Jessie Bell “Sis” Williams Telfair (January 1, 1913 – October 3, 1986) was an American textile artist known for her quilt art.

Telfair was born in Terrell County, Georgia, the daughter of Ada Oxford Williams and Jim Williams, a farmer and carpenter. She learned to quilt from her mother. She married Samuel David Telfair, a farmer, and they had two daughters.

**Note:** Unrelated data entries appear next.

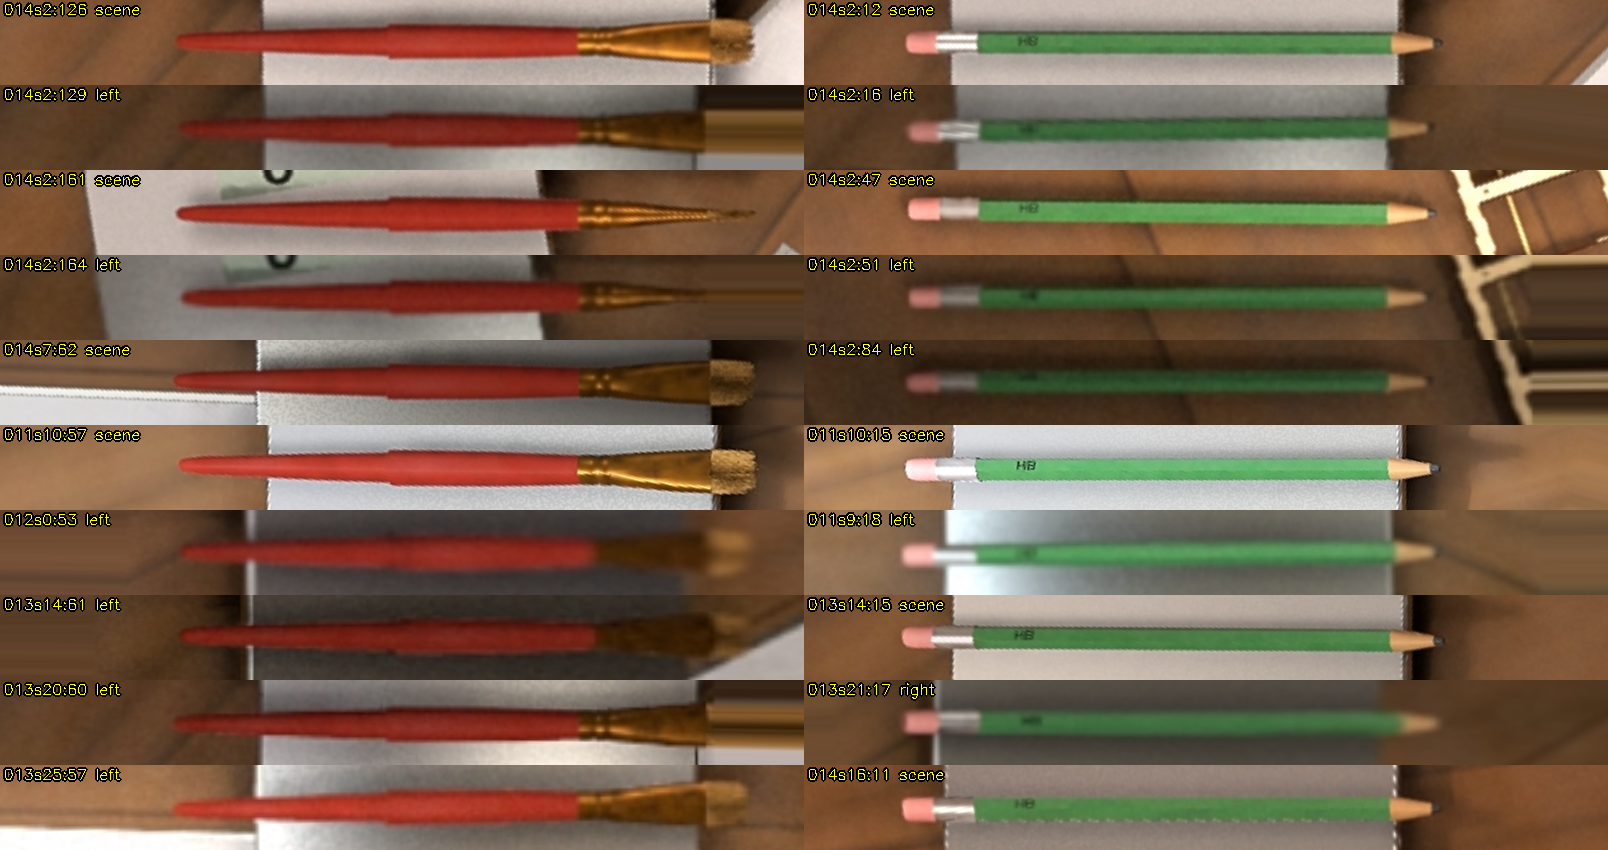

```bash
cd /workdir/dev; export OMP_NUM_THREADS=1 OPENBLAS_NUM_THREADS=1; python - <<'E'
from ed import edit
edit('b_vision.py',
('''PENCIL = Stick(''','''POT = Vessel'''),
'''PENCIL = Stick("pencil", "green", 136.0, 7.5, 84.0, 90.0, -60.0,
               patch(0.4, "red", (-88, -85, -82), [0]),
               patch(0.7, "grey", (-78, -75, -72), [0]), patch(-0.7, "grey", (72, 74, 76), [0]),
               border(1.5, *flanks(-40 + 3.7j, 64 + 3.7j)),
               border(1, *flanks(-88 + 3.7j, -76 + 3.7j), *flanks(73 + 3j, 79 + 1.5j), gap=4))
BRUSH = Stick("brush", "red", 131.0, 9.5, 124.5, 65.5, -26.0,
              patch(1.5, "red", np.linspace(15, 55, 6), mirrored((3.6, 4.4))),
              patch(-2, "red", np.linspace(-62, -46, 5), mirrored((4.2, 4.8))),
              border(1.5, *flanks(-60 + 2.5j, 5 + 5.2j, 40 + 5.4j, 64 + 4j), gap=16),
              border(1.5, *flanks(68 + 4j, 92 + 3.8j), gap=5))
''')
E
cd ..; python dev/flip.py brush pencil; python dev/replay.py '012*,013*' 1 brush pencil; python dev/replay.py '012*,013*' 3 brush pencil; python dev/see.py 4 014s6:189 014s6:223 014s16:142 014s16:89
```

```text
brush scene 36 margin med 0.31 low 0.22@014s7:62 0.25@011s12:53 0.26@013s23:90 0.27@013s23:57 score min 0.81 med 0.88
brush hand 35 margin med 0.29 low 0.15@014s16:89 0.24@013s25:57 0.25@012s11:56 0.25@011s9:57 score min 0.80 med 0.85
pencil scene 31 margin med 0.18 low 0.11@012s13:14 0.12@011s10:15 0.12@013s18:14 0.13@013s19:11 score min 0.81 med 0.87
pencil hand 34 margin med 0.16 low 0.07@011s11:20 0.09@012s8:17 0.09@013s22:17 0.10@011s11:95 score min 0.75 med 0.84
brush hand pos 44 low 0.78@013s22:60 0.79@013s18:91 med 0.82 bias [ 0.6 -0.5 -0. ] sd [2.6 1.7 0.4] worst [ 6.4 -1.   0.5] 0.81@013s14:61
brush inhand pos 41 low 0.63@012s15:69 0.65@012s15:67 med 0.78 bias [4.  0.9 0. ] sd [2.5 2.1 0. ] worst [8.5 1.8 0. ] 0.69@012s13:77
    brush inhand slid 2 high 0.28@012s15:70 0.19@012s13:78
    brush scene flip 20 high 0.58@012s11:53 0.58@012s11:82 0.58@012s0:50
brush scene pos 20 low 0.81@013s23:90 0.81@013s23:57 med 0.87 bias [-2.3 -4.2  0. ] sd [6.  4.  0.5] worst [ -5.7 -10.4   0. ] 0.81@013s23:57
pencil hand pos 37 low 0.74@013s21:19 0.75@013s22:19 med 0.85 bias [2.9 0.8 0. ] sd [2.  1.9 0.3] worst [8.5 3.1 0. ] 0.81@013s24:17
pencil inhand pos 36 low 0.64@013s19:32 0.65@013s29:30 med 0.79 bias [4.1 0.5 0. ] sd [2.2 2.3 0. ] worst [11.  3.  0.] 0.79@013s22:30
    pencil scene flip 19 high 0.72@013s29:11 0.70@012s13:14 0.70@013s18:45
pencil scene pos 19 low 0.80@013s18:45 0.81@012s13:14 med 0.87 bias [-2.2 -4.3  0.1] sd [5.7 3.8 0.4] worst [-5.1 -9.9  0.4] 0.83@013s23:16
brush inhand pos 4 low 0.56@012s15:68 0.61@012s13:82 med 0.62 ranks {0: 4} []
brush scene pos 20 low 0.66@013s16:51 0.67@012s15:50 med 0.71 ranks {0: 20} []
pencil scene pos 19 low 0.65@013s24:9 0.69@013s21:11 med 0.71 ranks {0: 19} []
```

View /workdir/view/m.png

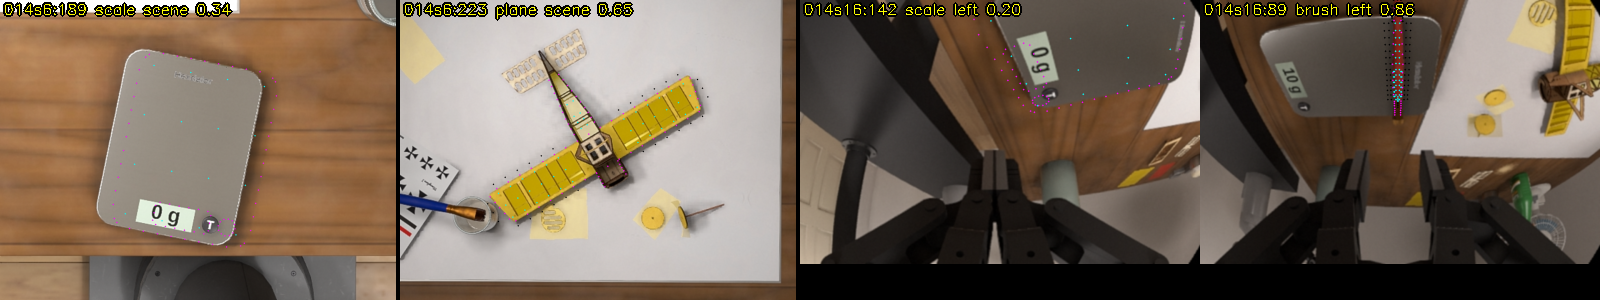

In 1963, Telfair decided to register to vote in her hometown of Parrott, Georgia, after encouragement from the by the Student Nonviolent Coordinating Committee. She was fired her from her job as an elementary school cafeteria worker. She made a red, white, and blue quilt in 1975 which she called Missing Pieces which had the word FREEDOM on it six times as an affirmation of her personal freedom. The quilt is a 73-inch-by-87-inch pieced and appliqued cotton quilt. Telfair exhibited her quilts at local folk festivals during her lifetime. Her original quilt was purchased by American folklife dealer and collectors Dr. and Mrs. Ng in 1981.

==Legacy==
Telfair died in 1986, at the age of 73, in Georgia. Her Freedom quilt was on the cover of the James Renwick Alliance's Fall 2020 issue of Craft Quarterly. One of her quilts was sold at auction in 2023 for $98,400.

Her first quilt is in the collection of the National Museum of African American History and Culture and was part of their traveling exhibition American Perspectives. Three similar quilts with an additional seventh "freedom" on them were created in the 1980s. They are held by the American Folk Art Museum, the High Museum of Art in Atlanta and the Virginia Museum of Fine Arts.